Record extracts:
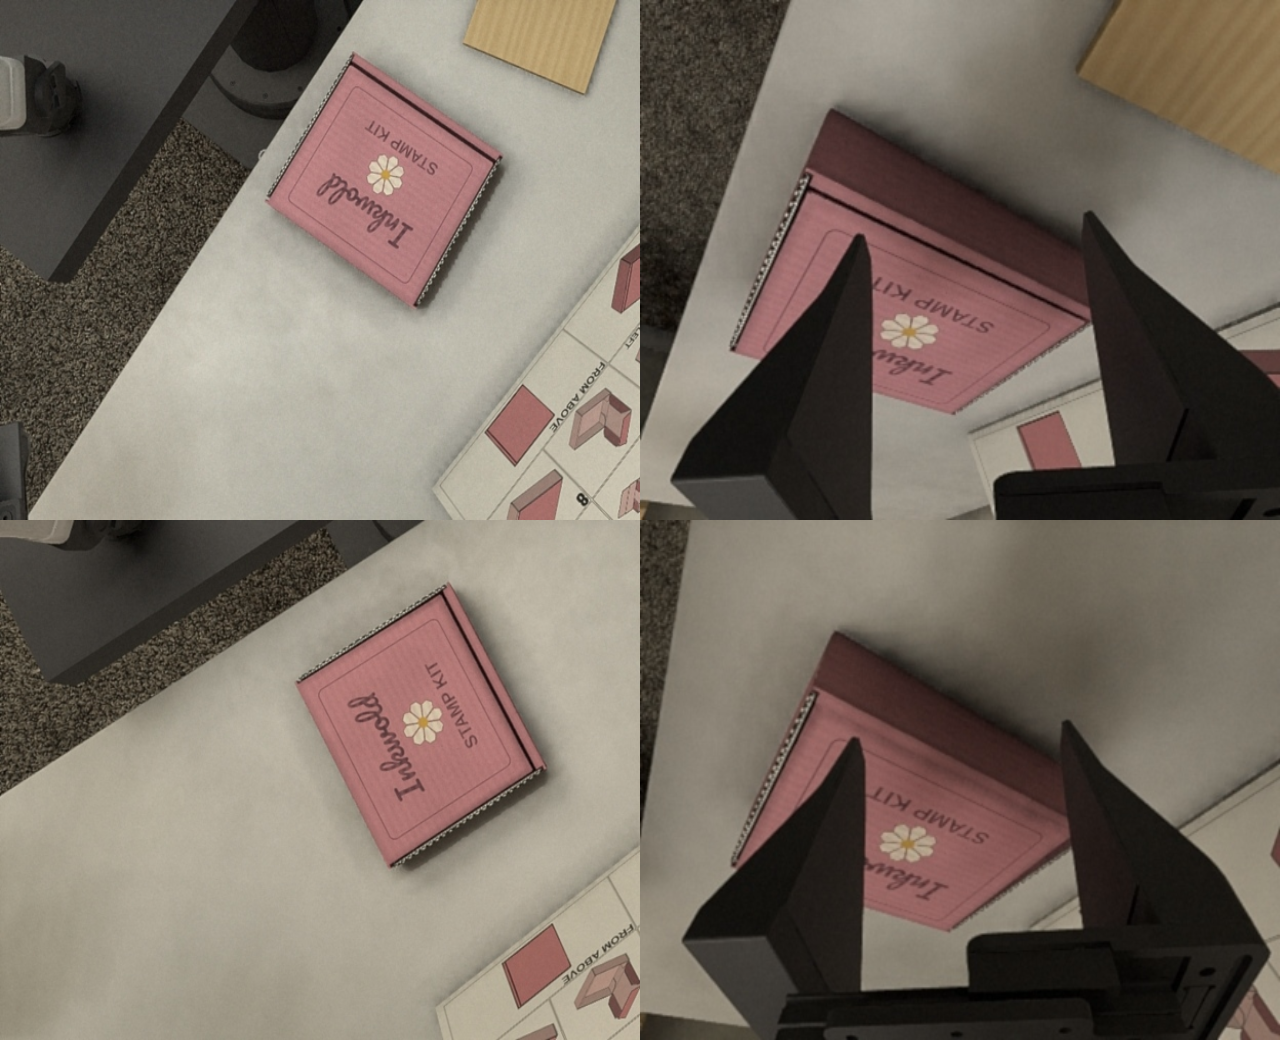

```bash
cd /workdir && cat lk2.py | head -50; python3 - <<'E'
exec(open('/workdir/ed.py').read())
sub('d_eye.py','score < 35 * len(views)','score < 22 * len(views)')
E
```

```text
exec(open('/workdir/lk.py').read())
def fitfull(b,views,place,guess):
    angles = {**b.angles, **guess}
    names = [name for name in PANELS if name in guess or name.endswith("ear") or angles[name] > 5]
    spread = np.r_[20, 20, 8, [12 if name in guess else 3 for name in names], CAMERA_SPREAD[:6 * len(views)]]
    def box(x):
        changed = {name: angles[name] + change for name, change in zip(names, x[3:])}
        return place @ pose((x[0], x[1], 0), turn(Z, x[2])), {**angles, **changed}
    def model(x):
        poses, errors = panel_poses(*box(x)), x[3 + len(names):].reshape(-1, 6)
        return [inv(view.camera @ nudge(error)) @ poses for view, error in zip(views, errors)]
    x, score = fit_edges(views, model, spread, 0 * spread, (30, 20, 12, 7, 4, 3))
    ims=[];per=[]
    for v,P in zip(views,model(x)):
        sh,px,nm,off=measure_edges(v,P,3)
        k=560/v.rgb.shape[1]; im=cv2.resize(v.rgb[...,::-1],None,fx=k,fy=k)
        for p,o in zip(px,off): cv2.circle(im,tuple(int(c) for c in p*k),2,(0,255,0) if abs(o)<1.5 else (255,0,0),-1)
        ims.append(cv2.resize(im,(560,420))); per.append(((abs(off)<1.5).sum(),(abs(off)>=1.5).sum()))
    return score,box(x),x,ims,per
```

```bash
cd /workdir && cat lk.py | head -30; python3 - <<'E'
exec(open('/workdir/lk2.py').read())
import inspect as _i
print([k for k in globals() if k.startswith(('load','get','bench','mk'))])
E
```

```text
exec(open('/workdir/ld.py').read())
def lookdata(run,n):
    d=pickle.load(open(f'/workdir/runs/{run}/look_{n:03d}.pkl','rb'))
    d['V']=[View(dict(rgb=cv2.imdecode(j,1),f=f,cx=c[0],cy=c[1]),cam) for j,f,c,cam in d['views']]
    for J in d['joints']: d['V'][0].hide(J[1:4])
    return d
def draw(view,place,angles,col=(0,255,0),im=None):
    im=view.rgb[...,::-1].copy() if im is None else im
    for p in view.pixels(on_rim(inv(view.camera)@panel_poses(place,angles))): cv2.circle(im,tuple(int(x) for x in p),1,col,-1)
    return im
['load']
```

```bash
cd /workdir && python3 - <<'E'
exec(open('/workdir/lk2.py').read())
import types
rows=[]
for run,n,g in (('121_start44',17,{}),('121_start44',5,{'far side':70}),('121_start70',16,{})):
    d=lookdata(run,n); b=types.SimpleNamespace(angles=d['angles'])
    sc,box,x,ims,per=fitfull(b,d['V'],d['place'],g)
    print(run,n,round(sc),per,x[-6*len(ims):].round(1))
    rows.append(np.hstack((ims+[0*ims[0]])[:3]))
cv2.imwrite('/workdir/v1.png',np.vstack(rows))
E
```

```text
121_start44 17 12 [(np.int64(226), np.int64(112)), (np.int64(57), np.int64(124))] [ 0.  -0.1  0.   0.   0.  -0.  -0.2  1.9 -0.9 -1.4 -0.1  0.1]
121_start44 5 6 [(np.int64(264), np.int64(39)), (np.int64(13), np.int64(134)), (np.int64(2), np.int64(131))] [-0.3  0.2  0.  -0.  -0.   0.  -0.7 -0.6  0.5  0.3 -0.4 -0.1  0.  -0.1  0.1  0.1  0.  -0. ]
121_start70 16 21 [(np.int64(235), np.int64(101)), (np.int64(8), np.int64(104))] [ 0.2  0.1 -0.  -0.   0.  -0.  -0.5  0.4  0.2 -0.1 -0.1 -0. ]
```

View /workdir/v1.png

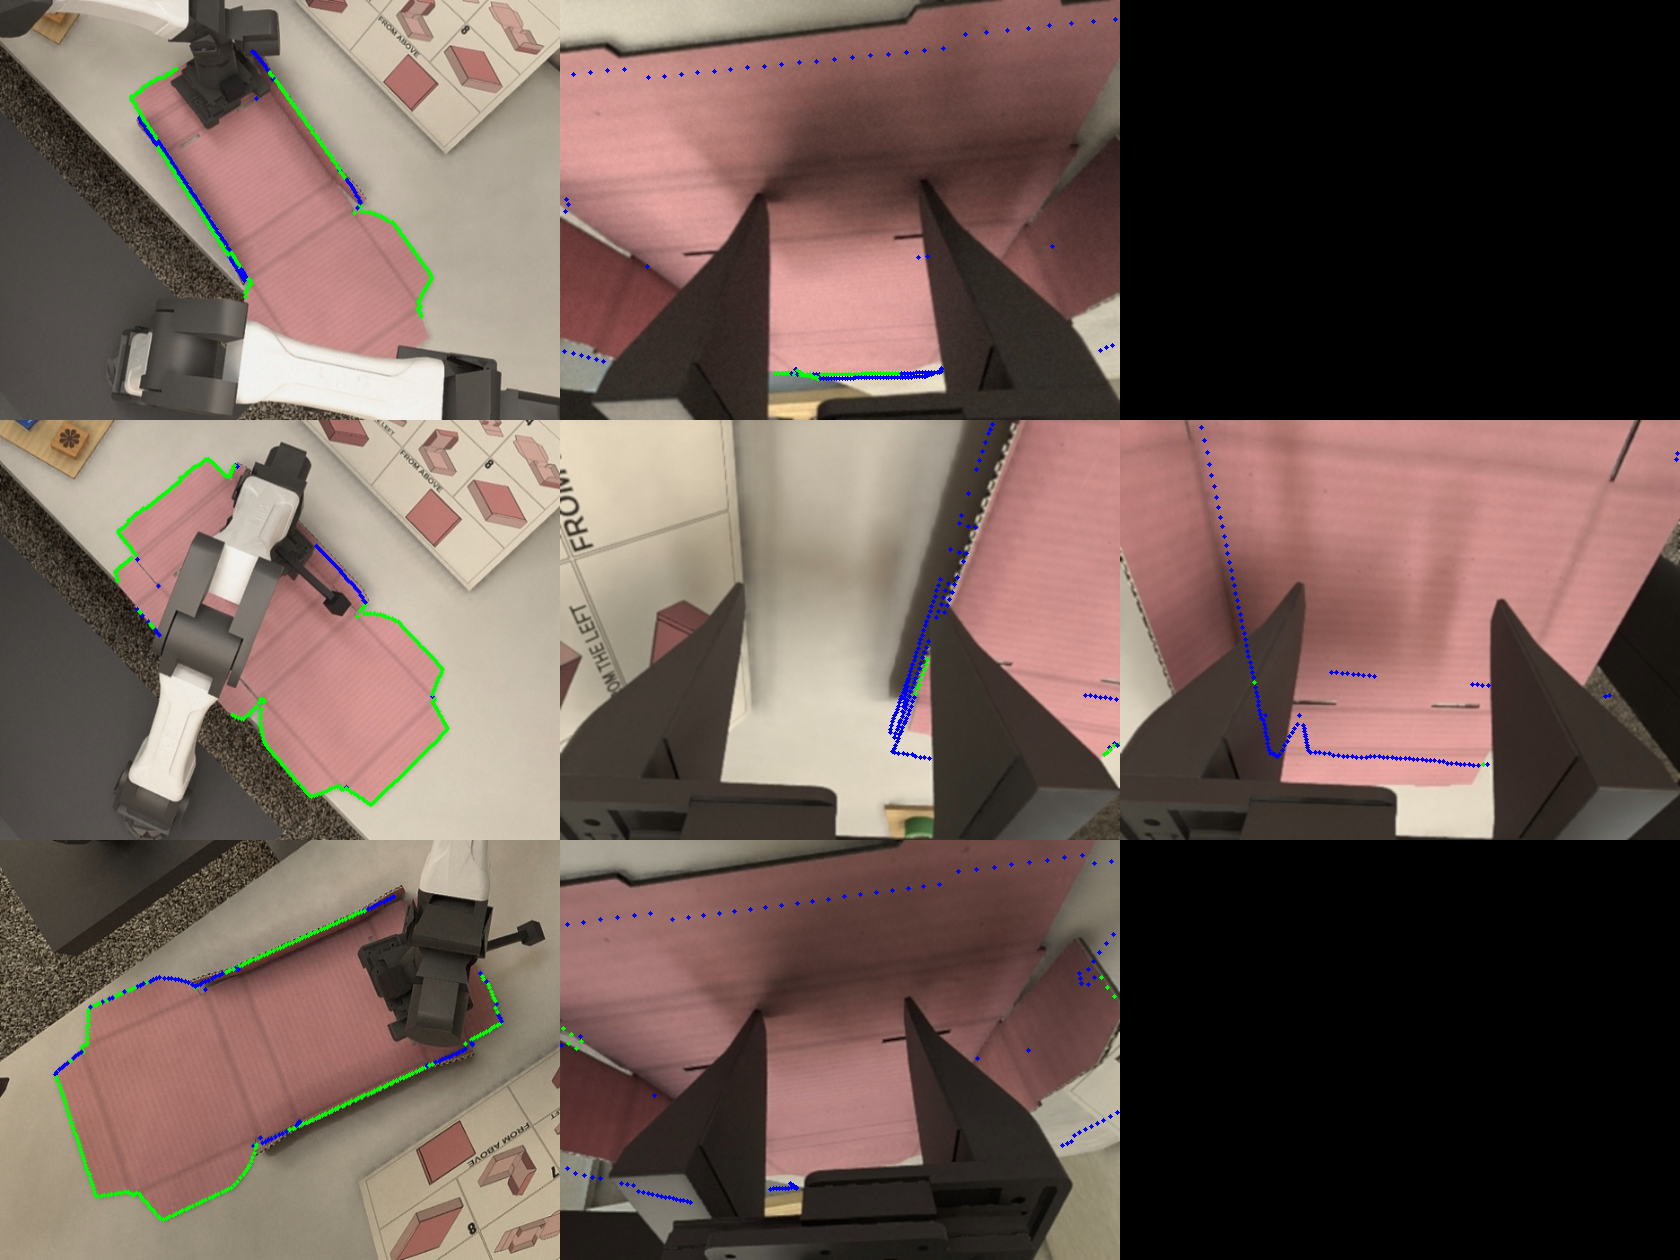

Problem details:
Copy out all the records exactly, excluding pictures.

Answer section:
```bash
cd /workdir && cat lk2.py | head -50; python3 - <<'E'
exec(open('/workdir/ed.py').read())
sub('d_eye.py','score < 35 * len(views)','score < 22 * len(views)')
E
```

```text
exec(open('/workdir/lk.py').read())
def fitfull(b,views,place,guess):
    angles = {**b.angles, **guess}
    names = [name for name in PANELS if name in guess or name.endswith("ear") or angles[name] > 5]
    spread = np.r_[20, 20, 8, [12 if name in guess else 3 for name in names], CAMERA_SPREAD[:6 * len(views)]]
    def box(x):
        changed = {name: angles[name] + change for name, change in zip(names, x[3:])}
        return place @ pose((x[0], x[1], 0), turn(Z, x[2])), {**angles, **changed}
    def model(x):
        poses, errors = panel_poses(*box(x)), x[3 + len(names):].reshape(-1, 6)
        return [inv(view.camera @ nudge(error)) @ poses for view, error in zip(views, errors)]
    x, score = fit_edges(views, model, spread, 0 * spread, (30, 20, 12, 7, 4, 3))
    ims=[];per=[]
    for v,P in zip(views,model(x)):
        sh,px,nm,off=measure_edges(v,P,3)
        k=560/v.rgb.shape[1]; im=cv2.resize(v.rgb[...,::-1],None,fx=k,fy=k)
        for p,o in zip(px,off): cv2.circle(im,tuple(int(c) for c in p*k),2,(0,255,0) if abs(o)<1.5 else (255,0,0),-1)
        ims.append(cv2.resize(im,(560,420))); per.append(((abs(off)<1.5).sum(),(abs(off)>=1.5).sum()))
    return score,box(x),x,ims,per
```

```bash
cd /workdir && cat lk.py | head -30; python3 - <<'E'
exec(open('/workdir/lk2.py').read())
import inspect as _i
print([k for k in globals() if k.startswith(('load','get','bench','mk'))])
E
```

```text
exec(open('/workdir/ld.py').read())
def lookdata(run,n):
    d=pickle.load(open(f'/workdir/runs/{run}/look_{n:03d}.pkl','rb'))
    d['V']=[View(dict(rgb=cv2.imdecode(j,1),f=f,cx=c[0],cy=c[1]),cam) for j,f,c,cam in d['views']]
    for J in d['joints']: d['V'][0].hide(J[1:4])
    return d
def draw(view,place,angles,col=(0,255,0),im=None):
    im=view.rgb[...,::-1].copy() if im is None else im
    for p in view.pixels(on_rim(inv(view.camera)@panel_poses(place,angles))): cv2.circle(im,tuple(int(x) for x in p),1,col,-1)
    return im
['load']
```

```bash
cd /workdir && python3 - <<'E'
exec(open('/workdir/lk2.py').read())
import types
rows=[]
for run,n,g in (('121_start44',17,{}),('121_start44',5,{'far side':70}),('121_start70',16,{})):
    d=lookdata(run,n); b=types.SimpleNamespace(angles=d['angles'])
    sc,box,x,ims,per=fitfull(b,d['V'],d['place'],g)
    print(run,n,round(sc),per,x[-6*len(ims):].round(1))
    rows.append(np.hstack((ims+[0*ims[0]])[:3]))
cv2.imwrite('/workdir/v1.png',np.vstack(rows))
E
```

```text
121_start44 17 12 [(np.int64(226), np.int64(112)), (np.int64(57), np.int64(124))] [ 0.  -0.1  0.   0.   0.  -0.  -0.2  1.9 -0.9 -1.4 -0.1  0.1]
121_start44 5 6 [(np.int64(264), np.int64(39)), (np.int64(13), np.int64(134)), (np.int64(2), np.int64(131))] [-0.3  0.2  0.  -0.  -0.   0.  -0.7 -0.6  0.5  0.3 -0.4 -0.1  0.  -0.1  0.1  0.1  0.  -0. ]
121_start70 16 21 [(np.int64(235), np.int64(101)), (np.int64(8), np.int64(104))] [ 0.2  0.1 -0.  -0.   0.  -0.  -0.5  0.4  0.2 -0.1 -0.1 -0. ]
```

View /workdir/v1.png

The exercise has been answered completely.